As the world begins to realize the benefits of digital identity on a blockchain, attitudes regarding who owns and should profit from user-generated data are likely to change. This has particular ramifications for user content-based services like social media platforms, and behavioral analytics-hungry advertisers, but also any other organization that needs the data. It provides individuals with control over a future data monetization model that is user rather than business-centric.
The enabling of frictionless data portability will also have a profound effect on how services are set up. Regulators are keen to push the right of portability, where technically feasible, so users do not have to re-verify identity across multiple platforms, reducing security risks. However, current solutions either create walled gardens that make this inefficient or rely on a few large tech giants like Facebook and Google to manage it.
This was a point made by German Chancellor Angel Merkel in talks with businesses including Deutsche Telekom, BMW, and Lufthansa about making digital identity a top priority, alongside EU initiatives like the European Blockchain Services Infrastructure (EBSI) helping to implement self-sovereign identity and trusted data sharing.

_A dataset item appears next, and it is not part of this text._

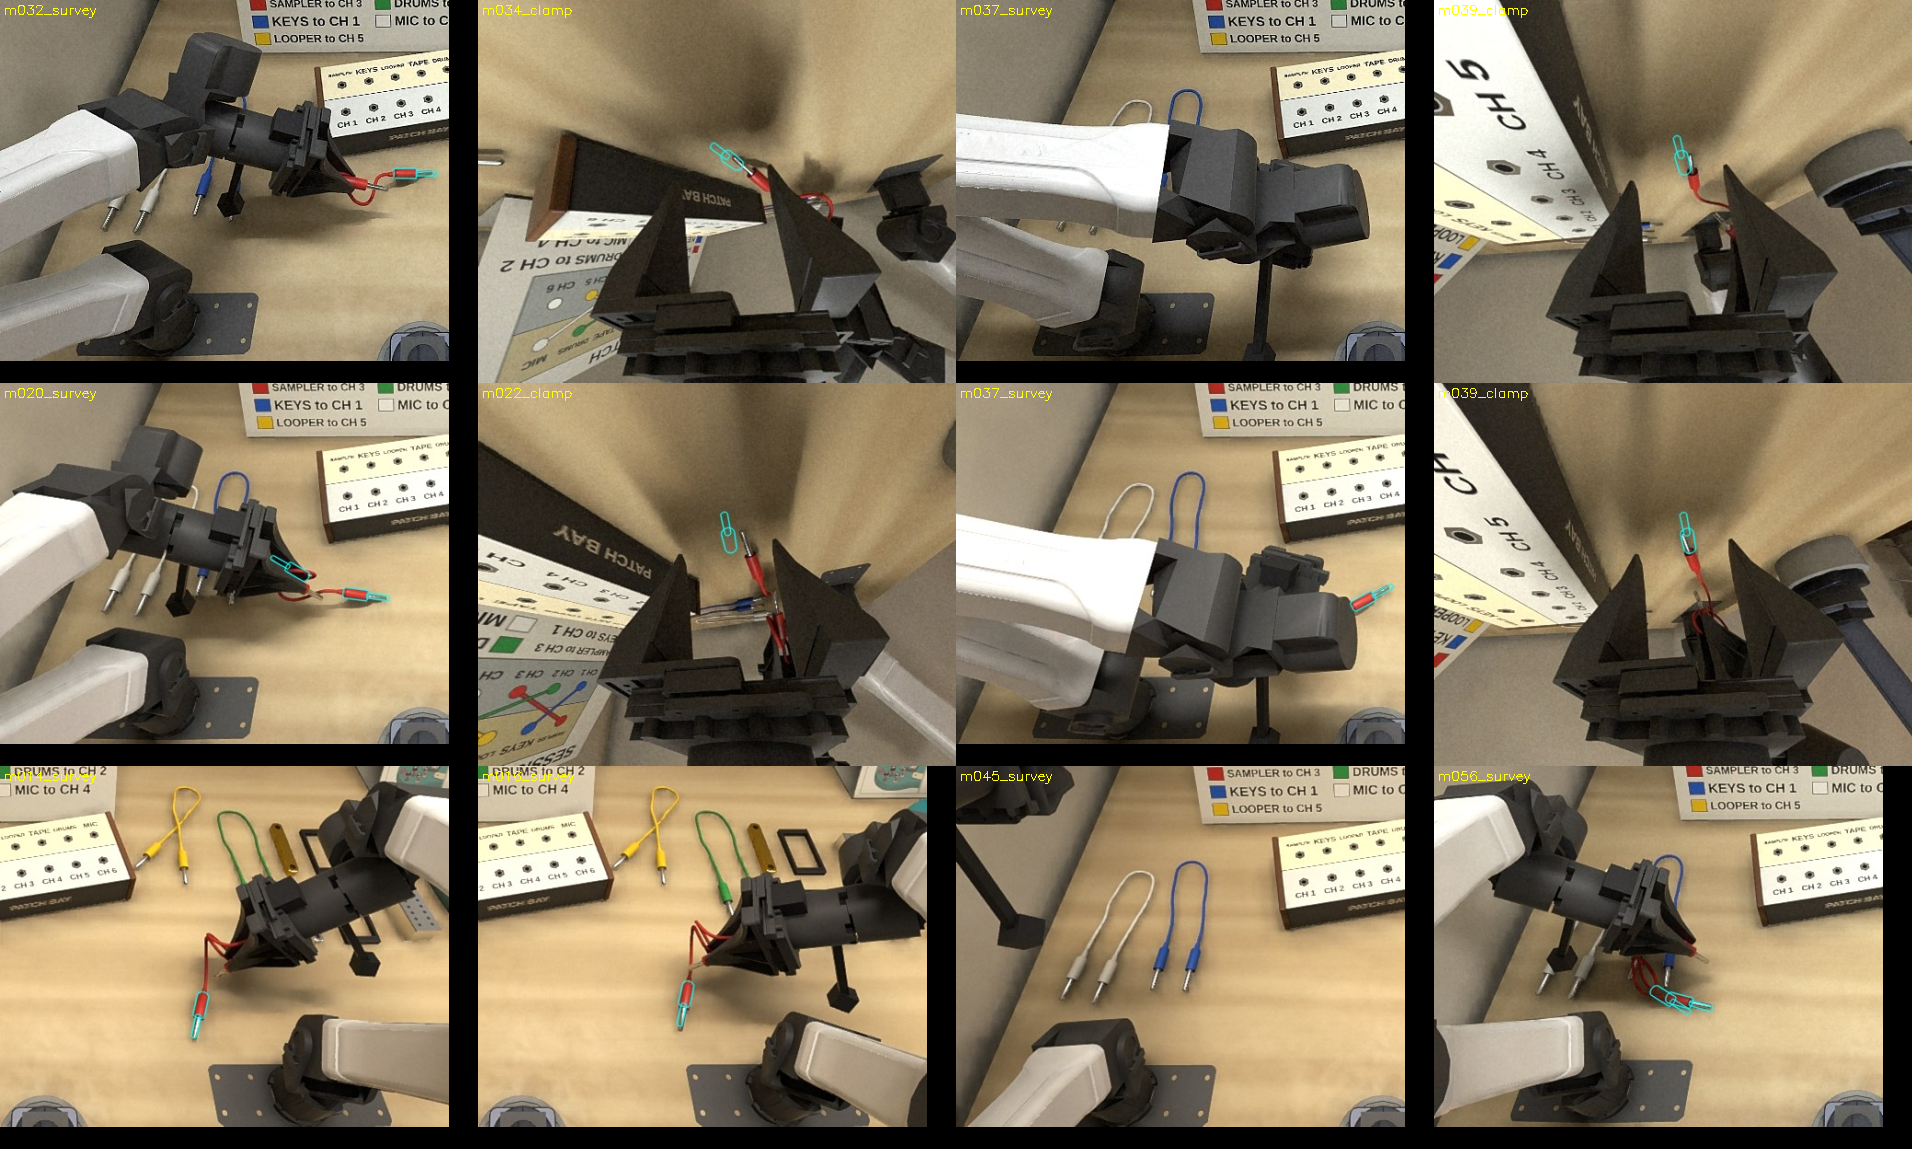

With decentralized identifiers (DIDs), secured by private key cryptography, containing the verifiable claims, it is possible to migrate identities between systems without friction. It simplifies onboarding and access processes for users, providing a standardized means of verifying credentials without manual inefficiencies or relying on centralized points of failure.
Digital identities are expected to contribute considerably to economic growth in the coming decade, benefiting individuals and opening up access to the global market. The value of digital identities is estimated to expand by 22% per annum, with economic benefits of over €300 billion for European organizations alone, and double that for consumers. Decentralized digital identity models will allow users to unlock this value and help grow the global economy.
The Ultimate Goal: Self-Sovereign Identities
The issues surrounding traditional digital identity systems make life harder for both users and organizations. By taking a blockchain-based decentralized approach, thanks to projects like Concordium, we move closer to the ultimate goal of self-sovereign identity.
It represents a major breakthrough, giving users back full control over all their personal information. Companies will have limited access to verifiable claims, and the system does not rely on a central authority to work. The impact of this will extend far beyond our current imagination, encompassing new use cases and industries as digital identity becomes an integral part of the lives of billions.